In this study we evaluated the effects of the CB1/CB2 cannabinoid receptor agonist CP55, 940 (CP) on antigen-induced asthma-like reaction in sensitized guinea pigs and we tested the ability of the specific CB2 receptor antagonist SR144528 (SR) and CB1 receptor antagonist AM251 (AM) to interfere with the effects of CP. Ovalbumin-sensitized guinea pigs placed in a respiratory chamber were challenged with the antigen given by aerosol. CP (0.4 mg/kg b.wt.) was given i.p. 3 hrs before ovalbumin challenge. Sixty minutes before CP administration, some animals were treated i.p. with either AM, or SR, or both (0.1 mg/kg b.wt.). Respiratory parameters were recorded and quantified. Lung tissue specimens were then taken for histopathological and morphometric analyses and for eosinophilic major basic protein immunohistochemistry. Moreover, myeloperoxidase activity, 8-hydroxy-2-deoxyguanosine, cyclic adenosine monophosphate (cAMP) and guanosine monophosphate (cGMP) levels, and CB1 and CB2 receptor protein expression by Western blotting were evaluated in lung tissue extracts. In the bronchoalveolar lavage fluid, the levels of prostaglandin D2 and tumour necrosis factor-alpha TNF-alpha were measured. Ovalbumin challenge caused marked abnormalities in the respiratory, morphological and biochemical parameters assayed. Treatment with CP significantly reduced these abnormalities. Pre-treatment with SR, AM or both reverted the protective effects of CP, indicating that both CB1 and CB2 receptors are involved in lung protection. The noted treatments did not change the expression of cannabinoid receptor proteins, as shown by Western blotting. These findings suggest that targeting cannabinoid receptors could be a novel preventative therapeutic strategy in asthmatic patients. 

The role of cannabinoids in inflammatory modulation of allergic respiratory disorders, inflammatory pain and ischemic stroke.

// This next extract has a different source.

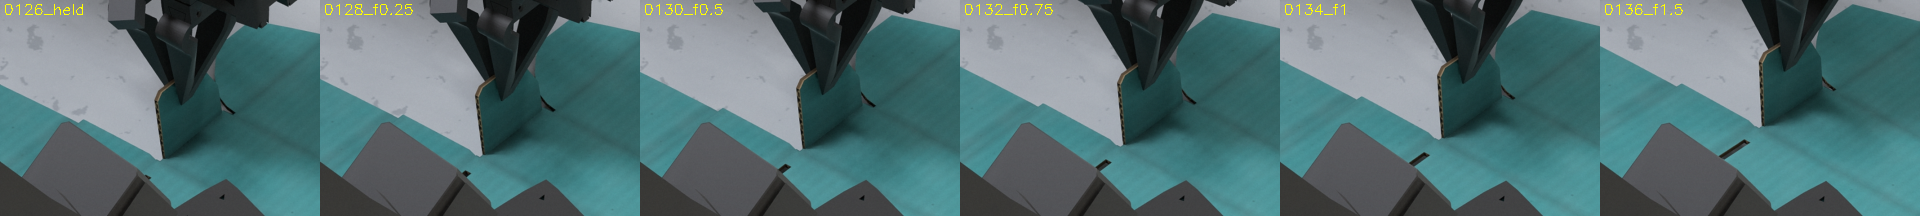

Department of Preclinical and Clinical Pharmacology, University of Florence, Viale G. Pieraccini 6, I- 50139 Florence, Italy.

Abstract

This review is intended to offer updated information on the involvement of cannabinoids in the process of inflammation, focusing on immune/allergic reactions, inflammatory pain and neuroinflammation and discussing the interactions among endocannabinoid metabolism, prostanoids and nitric oxide. Two types of cannabinoid receptors, CB1 and CB2, which belong to the G protein-coupled receptor family, have been identified and are targeted by numerous exogenous and endogenous ligands. The activation of CB2 receptors on mast cells has direct antiinflammatory effects, causing decreased release of pro-inflammatory mediators by these cells. The activation of CB1 receptors on bronchial nerve endings has bronchodilator effects by acting on the airway smooth muscle and may be beneficial in airway hyperreactivity and asthma. Moreover, pharmacologic interference with endocannabinoid metabolism has been demonstrated to result in anti-nociceptive activity, mediated by CB1 and CB2 receptors, in animal models of inflammatory pain. The presence of endocannabinoid machinery in the central nervous system, together with high levels of CB1 expression, suggests that the endocannabinoid system is an important modulator of neuroinflammation and a possible drug target. In selected conditions, the activation of CB1 receptors in cerebral blood vessels can have beneficial antiischemic effects. However, as endocannabinoids can also bind to vanilloid receptors, they may also mediate neurotoxic effects.